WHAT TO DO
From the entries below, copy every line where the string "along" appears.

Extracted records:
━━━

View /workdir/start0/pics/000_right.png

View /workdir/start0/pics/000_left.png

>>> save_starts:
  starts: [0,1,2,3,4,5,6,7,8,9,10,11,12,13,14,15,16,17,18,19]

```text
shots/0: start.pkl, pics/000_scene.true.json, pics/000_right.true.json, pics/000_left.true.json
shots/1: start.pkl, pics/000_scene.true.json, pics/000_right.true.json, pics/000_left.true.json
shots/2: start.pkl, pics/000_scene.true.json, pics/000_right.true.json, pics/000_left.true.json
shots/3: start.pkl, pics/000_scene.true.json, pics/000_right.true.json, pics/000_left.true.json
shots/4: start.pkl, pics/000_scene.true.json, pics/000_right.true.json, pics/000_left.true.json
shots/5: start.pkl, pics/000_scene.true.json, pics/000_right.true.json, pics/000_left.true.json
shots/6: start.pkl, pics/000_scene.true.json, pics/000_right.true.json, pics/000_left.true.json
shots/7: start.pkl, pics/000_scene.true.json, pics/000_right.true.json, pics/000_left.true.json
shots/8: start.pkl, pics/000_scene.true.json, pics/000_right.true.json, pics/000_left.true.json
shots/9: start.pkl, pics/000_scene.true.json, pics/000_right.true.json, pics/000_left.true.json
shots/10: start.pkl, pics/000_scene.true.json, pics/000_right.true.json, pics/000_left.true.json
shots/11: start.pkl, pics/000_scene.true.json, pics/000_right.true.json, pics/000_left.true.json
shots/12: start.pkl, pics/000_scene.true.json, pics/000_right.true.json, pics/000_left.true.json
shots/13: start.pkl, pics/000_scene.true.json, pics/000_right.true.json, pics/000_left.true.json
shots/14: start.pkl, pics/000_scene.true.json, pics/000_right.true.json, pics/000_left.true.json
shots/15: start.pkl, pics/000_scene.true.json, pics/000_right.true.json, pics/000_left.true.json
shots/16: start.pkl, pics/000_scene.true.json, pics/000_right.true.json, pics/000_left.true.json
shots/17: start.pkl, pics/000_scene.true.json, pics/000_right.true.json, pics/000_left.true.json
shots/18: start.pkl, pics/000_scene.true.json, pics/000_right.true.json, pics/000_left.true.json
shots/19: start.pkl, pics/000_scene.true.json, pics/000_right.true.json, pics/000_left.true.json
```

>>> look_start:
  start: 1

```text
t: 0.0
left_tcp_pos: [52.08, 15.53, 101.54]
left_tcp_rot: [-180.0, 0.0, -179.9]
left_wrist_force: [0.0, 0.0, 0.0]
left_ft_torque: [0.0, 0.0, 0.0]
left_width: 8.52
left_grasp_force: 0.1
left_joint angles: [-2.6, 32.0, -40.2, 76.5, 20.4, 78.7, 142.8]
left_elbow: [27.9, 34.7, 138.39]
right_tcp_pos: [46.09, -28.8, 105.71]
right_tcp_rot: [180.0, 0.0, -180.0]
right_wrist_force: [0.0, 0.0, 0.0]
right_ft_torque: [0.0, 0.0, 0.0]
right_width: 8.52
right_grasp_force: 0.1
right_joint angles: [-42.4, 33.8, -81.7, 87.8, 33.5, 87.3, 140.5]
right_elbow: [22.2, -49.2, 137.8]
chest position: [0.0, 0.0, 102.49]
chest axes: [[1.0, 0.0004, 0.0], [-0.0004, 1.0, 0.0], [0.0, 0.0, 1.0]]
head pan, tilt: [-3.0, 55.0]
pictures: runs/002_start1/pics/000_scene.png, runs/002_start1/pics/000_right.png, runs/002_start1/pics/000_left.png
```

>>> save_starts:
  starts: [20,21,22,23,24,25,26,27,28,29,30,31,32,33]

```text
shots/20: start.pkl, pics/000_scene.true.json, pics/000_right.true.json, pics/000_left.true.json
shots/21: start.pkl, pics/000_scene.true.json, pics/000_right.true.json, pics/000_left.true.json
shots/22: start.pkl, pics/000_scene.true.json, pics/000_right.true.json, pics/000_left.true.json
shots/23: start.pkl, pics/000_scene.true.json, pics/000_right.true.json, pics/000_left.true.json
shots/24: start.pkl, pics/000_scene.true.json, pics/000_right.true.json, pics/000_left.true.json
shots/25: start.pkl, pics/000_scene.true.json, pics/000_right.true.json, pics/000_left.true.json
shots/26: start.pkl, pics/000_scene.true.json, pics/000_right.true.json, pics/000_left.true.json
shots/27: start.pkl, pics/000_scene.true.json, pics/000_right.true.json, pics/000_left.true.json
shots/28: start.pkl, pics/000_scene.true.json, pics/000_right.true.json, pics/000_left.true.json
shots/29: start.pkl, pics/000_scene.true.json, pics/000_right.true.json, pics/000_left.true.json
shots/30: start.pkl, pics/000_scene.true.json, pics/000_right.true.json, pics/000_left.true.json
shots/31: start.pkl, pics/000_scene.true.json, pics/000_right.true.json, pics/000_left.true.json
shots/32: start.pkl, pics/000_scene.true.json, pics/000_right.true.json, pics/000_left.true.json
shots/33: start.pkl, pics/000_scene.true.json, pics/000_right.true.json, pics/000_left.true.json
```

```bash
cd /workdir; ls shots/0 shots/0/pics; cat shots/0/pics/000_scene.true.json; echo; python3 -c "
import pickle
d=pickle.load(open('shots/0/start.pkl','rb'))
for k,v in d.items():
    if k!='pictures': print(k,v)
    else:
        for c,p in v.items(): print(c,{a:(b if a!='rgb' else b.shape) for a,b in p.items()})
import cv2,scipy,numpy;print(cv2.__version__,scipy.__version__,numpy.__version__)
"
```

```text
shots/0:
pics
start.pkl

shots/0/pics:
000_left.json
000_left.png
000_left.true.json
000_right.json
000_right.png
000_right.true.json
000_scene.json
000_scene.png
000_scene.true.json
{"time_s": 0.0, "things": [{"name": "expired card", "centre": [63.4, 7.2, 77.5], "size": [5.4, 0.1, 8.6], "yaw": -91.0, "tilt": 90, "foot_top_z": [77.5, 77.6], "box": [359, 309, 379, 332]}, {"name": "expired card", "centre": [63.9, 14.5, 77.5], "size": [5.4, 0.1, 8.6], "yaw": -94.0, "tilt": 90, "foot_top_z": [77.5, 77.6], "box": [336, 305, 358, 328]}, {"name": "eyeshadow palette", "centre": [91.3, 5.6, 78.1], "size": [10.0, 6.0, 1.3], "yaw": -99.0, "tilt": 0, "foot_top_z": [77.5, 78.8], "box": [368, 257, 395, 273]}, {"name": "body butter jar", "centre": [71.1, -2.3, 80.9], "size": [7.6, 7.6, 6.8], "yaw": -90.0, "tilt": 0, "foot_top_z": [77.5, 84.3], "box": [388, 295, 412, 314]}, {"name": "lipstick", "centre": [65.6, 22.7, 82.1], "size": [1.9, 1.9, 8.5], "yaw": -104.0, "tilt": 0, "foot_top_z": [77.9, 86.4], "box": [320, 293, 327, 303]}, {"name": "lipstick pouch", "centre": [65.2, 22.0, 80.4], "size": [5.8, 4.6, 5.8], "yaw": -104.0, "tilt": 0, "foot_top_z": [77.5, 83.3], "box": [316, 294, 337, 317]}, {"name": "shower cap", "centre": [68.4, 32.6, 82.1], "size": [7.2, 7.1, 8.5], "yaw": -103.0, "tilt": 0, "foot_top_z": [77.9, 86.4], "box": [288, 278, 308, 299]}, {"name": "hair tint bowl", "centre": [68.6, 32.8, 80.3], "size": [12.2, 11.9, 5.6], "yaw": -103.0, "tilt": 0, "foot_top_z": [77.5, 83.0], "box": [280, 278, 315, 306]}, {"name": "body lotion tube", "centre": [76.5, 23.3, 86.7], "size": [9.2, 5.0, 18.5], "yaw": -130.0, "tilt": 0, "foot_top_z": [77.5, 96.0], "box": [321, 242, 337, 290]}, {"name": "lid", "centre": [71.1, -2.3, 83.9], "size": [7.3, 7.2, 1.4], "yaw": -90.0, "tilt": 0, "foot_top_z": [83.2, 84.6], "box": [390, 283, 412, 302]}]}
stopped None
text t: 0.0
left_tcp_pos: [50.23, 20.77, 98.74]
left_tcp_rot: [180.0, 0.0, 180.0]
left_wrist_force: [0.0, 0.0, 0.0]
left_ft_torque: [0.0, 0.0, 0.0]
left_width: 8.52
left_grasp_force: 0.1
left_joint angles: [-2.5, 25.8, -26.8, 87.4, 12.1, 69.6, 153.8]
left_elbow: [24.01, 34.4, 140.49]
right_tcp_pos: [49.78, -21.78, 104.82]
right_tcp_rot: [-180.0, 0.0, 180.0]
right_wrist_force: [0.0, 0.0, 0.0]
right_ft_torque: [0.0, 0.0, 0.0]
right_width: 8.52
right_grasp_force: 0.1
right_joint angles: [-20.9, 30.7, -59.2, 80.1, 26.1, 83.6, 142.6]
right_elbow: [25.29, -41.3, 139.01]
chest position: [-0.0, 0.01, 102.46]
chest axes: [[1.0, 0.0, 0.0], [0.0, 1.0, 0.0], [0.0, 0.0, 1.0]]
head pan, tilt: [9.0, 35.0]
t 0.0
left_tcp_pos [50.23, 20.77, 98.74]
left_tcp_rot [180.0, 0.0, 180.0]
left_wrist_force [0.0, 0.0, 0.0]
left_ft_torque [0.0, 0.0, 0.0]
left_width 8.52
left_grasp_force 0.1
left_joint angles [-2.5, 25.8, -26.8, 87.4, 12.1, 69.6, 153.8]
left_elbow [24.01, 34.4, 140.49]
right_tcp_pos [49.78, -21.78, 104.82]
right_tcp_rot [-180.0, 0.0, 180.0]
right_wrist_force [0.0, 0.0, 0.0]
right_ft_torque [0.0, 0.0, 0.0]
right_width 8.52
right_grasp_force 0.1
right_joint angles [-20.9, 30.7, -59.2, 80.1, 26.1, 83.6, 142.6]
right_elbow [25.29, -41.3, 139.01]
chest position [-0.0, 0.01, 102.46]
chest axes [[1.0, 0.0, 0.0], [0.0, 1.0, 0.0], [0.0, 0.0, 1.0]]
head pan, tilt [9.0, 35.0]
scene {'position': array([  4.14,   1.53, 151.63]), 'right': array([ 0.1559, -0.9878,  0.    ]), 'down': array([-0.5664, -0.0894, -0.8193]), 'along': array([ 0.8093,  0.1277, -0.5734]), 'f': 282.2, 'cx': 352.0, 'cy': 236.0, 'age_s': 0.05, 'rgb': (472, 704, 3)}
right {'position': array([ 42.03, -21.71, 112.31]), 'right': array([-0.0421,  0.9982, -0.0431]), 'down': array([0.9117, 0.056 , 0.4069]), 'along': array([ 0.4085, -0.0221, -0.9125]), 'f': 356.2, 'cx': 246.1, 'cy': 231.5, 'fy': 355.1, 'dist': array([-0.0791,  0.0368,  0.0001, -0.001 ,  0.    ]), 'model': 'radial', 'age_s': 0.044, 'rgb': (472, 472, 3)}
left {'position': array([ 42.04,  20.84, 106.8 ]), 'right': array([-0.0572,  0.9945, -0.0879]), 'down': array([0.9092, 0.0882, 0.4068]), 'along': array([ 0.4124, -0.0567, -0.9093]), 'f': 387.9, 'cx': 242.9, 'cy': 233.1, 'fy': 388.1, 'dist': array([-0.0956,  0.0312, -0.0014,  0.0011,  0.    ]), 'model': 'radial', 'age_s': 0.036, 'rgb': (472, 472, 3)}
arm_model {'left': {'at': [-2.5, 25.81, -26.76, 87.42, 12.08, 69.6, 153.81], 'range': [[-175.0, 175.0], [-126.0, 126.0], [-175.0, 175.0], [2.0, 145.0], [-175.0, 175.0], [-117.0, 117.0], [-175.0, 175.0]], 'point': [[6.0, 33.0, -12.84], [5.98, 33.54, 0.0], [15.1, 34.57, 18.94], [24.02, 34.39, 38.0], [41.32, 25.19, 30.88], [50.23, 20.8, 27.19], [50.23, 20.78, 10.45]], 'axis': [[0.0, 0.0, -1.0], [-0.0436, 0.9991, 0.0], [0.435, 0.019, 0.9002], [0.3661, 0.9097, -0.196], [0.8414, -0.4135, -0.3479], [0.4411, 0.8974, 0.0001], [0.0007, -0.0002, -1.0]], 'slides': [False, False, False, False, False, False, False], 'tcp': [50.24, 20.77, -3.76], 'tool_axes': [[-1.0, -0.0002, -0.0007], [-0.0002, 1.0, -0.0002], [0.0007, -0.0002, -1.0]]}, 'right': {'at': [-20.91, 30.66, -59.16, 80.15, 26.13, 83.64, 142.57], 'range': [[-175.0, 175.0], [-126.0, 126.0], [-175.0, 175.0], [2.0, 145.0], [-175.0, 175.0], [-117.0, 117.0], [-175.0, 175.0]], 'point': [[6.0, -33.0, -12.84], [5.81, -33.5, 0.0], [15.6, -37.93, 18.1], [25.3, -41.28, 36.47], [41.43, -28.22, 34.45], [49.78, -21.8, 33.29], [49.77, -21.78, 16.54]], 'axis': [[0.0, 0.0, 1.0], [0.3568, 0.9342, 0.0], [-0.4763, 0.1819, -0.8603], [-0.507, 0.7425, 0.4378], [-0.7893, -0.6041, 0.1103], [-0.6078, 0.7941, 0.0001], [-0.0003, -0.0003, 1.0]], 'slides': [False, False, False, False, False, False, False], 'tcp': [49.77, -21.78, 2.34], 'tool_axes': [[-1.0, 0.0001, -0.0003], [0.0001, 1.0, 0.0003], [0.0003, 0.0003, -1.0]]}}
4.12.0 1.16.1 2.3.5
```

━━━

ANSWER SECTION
scene {'position': array([  4.14,   1.53, 151.63]), 'right': array([ 0.1559, -0.9878,  0.    ]), 'down': array([-0.5664, -0.0894, -0.8193]), 'along': array([ 0.8093,  0.1277, -0.5734]), 'f': 282.2, 'cx': 352.0, 'cy': 236.0, 'age_s': 0.05, 'rgb': (472, 704, 3)}
right {'position': array([ 42.03, -21.71, 112.31]), 'right': array([-0.0421,  0.9982, -0.0431]), 'down': array([0.9117, 0.056 , 0.4069]), 'along': array([ 0.4085, -0.0221, -0.9125]), 'f': 356.2, 'cx': 246.1, 'cy': 231.5, 'fy': 355.1, 'dist': array([-0.0791,  0.0368,  0.0001, -0.001 ,  0.    ]), 'model': 'radial', 'age_s': 0.044, 'rgb': (472, 472, 3)}
left {'position': array([ 42.04,  20.84, 106.8 ]), 'right': array([-0.0572,  0.9945, -0.0879]), 'down': array([0.9092, 0.0882, 0.4068]), 'along': array([ 0.4124, -0.0567, -0.9093]), 'f': 387.9, 'cx': 242.9, 'cy': 233.1, 'fy': 388.1, 'dist': array([-0.0956,  0.0312, -0.0014,  0.0011,  0.    ]), 'model': 'radial', 'age_s': 0.036, 'rgb': (472, 472, 3)}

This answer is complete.